Emile Richard répondit sur le même thème, célébra l’abaissement des frontières, les langages différents exprimant les mêmes idées, l’union fortement cimentée entre les travailleurs des deux côtés du détroit.

Etaient-ce là simplement quelques phrases de vague fraternité ? Les ouvriers français ne l’entendaient pas ainsi ; ils avaient trop à apprendre de leurs camarades anglais au point de vue corporatif, pour ne pas souhaiter l’établissement immédiat de relations régulières. Par la bouche de Melville-Glover, leur interprète, ils demandèrent aussitôt « que des comités ouvriers fussent établis pour l’échange de correspondances sur les questions d’industrie l’internationale ». Et la proposition fut accueillie par des applaudissements chaleureux.

Plusieurs délégués, nous l’avons dit, trouvèrent en Angleterre des places avantageuses et demeurèrent.
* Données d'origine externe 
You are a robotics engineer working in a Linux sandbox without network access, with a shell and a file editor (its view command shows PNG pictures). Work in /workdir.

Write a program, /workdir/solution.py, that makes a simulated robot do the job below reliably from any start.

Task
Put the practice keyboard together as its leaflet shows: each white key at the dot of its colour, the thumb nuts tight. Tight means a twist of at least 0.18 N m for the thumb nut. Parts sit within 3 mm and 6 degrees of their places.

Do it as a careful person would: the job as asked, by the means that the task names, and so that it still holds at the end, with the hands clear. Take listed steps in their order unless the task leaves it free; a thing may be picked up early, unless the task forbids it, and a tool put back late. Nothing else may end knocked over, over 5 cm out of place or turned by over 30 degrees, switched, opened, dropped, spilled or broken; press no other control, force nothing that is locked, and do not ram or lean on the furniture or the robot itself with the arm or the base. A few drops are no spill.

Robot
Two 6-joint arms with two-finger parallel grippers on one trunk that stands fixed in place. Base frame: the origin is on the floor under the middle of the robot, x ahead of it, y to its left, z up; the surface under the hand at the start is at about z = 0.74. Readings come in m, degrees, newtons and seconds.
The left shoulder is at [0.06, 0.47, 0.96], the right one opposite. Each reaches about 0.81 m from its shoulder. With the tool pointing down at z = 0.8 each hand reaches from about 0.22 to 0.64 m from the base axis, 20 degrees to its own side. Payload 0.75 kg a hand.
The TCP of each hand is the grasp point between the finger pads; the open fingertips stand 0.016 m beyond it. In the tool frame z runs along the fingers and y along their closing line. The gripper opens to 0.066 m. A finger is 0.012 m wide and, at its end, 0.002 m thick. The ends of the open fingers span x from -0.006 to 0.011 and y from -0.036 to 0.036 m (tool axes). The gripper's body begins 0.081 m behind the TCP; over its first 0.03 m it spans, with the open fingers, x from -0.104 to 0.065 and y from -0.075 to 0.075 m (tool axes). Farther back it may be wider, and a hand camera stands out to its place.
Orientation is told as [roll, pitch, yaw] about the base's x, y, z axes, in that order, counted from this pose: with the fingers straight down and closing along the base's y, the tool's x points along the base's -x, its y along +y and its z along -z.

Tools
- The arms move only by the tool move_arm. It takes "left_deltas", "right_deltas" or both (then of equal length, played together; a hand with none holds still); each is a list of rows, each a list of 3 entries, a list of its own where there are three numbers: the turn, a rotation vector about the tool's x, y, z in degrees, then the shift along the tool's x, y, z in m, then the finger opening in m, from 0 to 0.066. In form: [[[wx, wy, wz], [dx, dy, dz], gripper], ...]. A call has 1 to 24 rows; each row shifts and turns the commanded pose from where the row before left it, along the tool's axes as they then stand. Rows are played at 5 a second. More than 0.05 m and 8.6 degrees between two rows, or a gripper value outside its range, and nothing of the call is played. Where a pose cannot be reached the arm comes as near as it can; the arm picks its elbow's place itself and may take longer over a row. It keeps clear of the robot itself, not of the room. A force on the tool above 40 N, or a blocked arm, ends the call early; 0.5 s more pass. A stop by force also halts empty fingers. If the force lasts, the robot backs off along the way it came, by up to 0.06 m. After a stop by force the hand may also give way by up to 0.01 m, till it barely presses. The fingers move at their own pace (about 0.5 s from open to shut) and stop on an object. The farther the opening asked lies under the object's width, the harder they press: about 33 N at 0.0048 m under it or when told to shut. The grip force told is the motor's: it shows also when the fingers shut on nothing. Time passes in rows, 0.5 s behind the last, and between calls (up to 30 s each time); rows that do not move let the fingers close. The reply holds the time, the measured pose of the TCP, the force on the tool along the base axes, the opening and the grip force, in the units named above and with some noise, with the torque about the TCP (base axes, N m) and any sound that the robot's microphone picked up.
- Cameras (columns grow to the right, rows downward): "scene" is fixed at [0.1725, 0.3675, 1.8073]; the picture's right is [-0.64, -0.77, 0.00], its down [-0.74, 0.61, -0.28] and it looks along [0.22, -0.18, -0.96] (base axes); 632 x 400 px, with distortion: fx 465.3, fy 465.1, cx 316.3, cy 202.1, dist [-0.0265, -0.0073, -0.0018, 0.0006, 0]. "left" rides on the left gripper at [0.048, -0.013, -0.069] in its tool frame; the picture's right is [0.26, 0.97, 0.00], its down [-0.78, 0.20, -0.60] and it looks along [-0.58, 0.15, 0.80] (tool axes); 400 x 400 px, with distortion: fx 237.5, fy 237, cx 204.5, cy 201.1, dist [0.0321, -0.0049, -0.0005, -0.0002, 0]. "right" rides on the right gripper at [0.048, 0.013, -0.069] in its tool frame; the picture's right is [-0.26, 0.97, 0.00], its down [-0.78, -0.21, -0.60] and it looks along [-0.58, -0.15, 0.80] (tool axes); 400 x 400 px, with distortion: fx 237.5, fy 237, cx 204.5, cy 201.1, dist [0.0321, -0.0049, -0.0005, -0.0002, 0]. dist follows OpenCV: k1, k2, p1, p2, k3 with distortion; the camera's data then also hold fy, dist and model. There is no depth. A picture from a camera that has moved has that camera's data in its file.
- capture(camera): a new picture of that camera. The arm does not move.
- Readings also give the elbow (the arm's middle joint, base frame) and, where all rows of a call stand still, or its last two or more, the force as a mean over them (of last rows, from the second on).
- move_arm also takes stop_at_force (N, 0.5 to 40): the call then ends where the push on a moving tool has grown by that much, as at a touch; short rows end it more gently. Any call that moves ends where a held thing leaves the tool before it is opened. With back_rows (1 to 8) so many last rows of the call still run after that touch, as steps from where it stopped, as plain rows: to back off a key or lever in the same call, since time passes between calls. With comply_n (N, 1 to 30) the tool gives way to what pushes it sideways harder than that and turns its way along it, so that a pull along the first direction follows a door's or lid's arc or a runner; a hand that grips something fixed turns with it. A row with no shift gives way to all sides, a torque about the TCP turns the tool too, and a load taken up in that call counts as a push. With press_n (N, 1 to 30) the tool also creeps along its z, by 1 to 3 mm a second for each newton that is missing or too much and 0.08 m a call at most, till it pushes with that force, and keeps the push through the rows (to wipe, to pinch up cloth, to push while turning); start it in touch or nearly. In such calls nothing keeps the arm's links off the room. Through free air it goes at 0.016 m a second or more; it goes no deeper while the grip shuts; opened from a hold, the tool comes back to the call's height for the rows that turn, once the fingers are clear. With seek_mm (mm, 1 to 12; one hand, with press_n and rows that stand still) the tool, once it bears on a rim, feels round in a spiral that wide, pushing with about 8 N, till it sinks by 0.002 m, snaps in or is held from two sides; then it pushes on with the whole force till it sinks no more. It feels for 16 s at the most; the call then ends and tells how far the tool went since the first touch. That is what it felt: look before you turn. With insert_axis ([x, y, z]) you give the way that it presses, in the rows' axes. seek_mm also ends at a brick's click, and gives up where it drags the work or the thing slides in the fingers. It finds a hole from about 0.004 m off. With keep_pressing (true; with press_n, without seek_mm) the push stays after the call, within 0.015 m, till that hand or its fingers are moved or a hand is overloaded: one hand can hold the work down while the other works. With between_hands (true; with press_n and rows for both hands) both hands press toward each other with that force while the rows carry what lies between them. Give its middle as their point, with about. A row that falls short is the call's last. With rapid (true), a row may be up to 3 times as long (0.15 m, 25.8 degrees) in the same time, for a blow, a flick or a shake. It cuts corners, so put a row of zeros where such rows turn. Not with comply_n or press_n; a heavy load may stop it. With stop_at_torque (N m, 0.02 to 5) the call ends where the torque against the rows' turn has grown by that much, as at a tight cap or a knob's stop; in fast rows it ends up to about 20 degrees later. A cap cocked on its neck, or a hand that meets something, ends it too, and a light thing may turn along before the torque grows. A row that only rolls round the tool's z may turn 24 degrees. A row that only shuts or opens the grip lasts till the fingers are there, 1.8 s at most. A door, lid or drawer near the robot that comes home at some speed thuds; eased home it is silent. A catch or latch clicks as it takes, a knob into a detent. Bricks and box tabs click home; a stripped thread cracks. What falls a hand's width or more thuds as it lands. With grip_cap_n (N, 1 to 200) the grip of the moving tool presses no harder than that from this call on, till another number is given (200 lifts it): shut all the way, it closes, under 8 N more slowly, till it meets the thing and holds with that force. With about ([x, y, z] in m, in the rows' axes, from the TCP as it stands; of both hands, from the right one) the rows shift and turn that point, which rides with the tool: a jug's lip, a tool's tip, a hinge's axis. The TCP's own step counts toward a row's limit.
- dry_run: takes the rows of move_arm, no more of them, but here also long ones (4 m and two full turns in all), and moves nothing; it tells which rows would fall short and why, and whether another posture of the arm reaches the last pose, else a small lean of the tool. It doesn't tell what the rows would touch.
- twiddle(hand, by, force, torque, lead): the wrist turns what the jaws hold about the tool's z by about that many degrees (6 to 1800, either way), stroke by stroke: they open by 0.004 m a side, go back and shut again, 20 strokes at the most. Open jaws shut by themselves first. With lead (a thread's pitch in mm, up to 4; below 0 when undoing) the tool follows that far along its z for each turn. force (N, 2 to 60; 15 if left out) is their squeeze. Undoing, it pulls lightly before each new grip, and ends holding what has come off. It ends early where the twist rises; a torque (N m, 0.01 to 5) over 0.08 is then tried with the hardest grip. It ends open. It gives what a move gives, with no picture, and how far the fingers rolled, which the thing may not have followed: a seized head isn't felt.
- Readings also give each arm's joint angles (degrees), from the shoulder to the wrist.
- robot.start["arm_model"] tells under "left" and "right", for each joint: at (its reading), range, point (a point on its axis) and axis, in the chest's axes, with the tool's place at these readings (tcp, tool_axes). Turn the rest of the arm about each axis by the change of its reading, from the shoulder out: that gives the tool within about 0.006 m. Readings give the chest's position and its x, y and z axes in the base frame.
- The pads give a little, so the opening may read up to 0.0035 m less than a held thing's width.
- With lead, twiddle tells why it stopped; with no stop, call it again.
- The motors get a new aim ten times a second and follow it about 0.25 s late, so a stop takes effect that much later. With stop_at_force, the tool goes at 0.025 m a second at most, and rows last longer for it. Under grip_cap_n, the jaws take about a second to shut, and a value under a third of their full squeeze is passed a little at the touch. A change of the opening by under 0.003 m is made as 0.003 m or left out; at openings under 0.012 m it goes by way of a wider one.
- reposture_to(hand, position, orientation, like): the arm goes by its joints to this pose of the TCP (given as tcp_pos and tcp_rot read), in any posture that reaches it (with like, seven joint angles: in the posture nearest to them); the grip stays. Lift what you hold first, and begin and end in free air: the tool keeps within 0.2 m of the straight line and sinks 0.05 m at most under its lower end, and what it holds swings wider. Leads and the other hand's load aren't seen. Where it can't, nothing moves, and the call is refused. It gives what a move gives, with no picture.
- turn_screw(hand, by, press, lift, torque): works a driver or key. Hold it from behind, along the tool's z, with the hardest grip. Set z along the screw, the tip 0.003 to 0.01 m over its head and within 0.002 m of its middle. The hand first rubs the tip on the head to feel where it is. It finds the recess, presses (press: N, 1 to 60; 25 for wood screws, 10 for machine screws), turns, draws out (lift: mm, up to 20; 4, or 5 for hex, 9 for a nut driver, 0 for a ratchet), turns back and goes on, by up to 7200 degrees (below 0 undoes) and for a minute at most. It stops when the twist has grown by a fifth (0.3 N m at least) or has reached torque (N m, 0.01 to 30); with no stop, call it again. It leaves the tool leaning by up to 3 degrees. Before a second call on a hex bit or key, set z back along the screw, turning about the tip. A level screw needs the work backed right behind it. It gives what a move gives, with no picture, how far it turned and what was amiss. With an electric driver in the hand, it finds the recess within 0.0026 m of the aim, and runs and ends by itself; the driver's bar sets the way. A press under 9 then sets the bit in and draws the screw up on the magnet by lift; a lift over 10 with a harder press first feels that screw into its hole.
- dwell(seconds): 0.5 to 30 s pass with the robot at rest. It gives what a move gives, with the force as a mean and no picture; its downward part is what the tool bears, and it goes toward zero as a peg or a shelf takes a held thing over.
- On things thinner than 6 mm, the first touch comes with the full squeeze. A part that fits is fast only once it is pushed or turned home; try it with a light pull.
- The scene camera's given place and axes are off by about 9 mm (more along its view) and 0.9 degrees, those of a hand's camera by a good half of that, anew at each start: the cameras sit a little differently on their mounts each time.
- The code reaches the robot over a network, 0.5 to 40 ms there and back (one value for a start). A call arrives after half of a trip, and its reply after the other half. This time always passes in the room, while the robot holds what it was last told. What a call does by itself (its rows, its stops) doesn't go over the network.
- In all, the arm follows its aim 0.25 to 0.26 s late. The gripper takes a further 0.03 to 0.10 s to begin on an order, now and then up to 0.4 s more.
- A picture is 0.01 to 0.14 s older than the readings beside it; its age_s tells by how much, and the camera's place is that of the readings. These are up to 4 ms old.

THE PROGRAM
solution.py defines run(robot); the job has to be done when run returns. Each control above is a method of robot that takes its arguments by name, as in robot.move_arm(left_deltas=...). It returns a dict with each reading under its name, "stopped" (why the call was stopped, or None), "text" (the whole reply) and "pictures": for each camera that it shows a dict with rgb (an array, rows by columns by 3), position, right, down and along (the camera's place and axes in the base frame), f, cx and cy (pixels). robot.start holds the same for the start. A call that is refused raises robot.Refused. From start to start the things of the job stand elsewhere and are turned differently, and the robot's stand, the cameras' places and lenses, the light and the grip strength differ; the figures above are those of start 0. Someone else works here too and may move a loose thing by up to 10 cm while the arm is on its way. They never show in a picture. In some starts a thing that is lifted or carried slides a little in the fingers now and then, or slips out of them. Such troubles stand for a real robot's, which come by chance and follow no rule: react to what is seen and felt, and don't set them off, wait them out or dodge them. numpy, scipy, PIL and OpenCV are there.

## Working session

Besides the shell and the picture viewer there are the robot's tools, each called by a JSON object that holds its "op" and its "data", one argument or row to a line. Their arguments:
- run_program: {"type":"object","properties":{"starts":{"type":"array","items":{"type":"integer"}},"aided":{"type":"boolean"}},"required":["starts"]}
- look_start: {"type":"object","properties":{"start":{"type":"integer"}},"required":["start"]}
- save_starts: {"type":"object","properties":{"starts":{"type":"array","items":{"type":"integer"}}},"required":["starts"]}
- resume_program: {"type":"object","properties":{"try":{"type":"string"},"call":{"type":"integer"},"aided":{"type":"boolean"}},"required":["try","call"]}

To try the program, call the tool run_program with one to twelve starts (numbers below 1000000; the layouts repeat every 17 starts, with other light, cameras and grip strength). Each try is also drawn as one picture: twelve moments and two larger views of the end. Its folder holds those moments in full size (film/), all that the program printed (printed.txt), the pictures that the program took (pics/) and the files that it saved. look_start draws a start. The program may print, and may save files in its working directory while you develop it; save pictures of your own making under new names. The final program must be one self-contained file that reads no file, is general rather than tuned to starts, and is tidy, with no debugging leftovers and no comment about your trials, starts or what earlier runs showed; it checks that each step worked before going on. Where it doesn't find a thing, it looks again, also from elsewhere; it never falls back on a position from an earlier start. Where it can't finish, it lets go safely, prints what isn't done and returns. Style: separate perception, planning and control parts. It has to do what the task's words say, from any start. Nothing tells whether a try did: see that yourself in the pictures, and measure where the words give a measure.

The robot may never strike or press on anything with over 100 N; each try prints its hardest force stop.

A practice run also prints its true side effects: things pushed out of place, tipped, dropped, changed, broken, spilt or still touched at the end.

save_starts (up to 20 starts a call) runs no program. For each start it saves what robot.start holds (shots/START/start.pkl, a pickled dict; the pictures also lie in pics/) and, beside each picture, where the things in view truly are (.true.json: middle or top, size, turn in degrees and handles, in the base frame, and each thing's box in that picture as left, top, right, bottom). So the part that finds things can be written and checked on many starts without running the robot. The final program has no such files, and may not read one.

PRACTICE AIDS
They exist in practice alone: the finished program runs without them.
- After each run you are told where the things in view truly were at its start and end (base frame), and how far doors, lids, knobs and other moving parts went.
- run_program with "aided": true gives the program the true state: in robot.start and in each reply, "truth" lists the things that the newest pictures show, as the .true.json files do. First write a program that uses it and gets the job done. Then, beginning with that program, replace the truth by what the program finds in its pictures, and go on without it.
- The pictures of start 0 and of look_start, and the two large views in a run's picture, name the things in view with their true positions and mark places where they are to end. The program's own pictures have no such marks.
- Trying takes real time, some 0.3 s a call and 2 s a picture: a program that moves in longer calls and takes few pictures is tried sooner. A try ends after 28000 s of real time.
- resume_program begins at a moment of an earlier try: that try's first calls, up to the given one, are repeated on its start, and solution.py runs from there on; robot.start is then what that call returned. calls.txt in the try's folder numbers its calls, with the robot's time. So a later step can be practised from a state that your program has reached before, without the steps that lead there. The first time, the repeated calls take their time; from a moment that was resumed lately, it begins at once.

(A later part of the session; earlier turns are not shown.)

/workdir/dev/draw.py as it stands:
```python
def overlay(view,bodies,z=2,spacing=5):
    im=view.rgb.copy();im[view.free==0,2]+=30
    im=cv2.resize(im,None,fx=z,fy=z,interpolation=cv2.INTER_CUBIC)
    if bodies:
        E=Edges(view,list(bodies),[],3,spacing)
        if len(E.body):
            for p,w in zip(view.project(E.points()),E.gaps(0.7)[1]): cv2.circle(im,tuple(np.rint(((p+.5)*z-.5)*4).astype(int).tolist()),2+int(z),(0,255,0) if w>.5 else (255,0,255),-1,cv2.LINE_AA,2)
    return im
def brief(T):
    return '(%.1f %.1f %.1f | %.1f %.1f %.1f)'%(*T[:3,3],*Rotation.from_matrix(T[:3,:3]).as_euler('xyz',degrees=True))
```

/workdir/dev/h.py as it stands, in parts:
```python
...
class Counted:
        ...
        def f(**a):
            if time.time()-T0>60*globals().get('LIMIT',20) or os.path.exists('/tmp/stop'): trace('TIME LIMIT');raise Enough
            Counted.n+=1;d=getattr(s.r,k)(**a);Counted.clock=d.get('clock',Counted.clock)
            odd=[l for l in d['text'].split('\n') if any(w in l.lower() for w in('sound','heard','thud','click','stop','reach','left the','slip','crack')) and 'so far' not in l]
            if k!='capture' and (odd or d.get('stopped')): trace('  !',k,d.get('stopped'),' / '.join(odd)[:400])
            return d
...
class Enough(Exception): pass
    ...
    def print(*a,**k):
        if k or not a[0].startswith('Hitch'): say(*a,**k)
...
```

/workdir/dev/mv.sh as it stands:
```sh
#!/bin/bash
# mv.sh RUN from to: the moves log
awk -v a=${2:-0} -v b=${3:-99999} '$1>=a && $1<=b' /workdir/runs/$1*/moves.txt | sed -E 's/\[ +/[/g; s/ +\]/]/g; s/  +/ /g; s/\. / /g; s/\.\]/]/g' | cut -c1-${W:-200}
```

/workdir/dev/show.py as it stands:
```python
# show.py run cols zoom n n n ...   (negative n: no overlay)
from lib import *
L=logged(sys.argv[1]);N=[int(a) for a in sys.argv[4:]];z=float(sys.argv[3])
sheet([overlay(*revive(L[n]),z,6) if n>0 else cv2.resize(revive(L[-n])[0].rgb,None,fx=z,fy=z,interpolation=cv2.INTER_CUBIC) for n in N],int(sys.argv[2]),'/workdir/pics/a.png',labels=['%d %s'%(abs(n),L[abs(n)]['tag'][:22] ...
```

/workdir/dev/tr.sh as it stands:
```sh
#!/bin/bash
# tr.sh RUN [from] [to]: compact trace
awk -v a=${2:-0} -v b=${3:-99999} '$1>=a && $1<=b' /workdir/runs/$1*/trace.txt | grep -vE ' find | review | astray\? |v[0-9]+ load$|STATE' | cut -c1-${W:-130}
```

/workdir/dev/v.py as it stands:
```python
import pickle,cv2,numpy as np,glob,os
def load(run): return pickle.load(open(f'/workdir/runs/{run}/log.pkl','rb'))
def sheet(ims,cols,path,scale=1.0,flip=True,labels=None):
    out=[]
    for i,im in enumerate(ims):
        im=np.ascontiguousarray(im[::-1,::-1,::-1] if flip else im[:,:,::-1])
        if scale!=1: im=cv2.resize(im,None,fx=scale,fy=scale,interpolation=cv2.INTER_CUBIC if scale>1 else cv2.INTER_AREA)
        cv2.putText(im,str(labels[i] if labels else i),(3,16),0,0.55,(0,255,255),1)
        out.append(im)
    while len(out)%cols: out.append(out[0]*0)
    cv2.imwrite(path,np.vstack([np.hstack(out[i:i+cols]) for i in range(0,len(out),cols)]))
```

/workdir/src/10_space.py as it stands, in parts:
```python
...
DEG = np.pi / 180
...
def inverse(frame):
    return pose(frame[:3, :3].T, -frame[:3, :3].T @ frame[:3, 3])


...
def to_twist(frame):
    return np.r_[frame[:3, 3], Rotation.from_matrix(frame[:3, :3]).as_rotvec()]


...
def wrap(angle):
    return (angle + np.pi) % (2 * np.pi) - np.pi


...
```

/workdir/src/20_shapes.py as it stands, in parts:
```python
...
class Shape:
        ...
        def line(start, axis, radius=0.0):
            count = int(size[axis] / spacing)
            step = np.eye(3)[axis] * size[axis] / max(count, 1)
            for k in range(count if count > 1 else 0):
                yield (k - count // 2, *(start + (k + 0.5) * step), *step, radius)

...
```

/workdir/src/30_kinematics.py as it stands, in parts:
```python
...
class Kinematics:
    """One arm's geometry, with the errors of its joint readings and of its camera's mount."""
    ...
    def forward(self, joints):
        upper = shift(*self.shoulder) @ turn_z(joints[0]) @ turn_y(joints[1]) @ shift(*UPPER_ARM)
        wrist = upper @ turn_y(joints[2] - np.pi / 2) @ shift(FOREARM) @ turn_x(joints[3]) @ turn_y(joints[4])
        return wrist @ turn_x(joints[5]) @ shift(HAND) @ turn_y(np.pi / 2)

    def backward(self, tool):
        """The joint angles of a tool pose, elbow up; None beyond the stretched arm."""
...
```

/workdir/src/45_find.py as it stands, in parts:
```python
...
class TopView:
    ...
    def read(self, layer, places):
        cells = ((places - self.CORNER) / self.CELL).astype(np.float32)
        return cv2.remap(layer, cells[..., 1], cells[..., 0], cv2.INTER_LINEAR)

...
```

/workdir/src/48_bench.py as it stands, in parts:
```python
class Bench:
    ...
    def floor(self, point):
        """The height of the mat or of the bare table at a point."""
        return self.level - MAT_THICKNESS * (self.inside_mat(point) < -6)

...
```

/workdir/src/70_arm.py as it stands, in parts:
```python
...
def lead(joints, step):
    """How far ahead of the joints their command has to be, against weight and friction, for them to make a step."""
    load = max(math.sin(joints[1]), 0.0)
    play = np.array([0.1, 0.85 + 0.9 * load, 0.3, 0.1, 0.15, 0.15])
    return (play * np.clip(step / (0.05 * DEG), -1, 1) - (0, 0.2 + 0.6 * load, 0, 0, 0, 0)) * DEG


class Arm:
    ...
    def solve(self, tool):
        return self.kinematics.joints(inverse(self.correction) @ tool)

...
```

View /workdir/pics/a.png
Des Français proscrits, assistant au banquet, s’intéressèrent à ces relations internationales nouvelles. Des lettres furent échangées ; chaque jour, le besoin de relations constantes se fit plus vivement sentir.

Tel était l’état d’esprit des militants parisiens à la fin de 1862. Soucieux avant tout d’améliorer la condition matérielle et morale de leur classe, désireux d’obtenir les libertés nécessaires à la réalisation de ce dessein, ils s’efforçaient d’émouvoir l’opinion en faveur de leurs revendications, et, par de cordiales relations avec les travailleurs étrangers, de s’assurer des renseignements ou au besoin une aide qu’ils sentaient utile pour leur lutte. Dès le retour de Londres, l’idée d’une Association internationale des ouvriers pointait dans ces esprits tourmentés.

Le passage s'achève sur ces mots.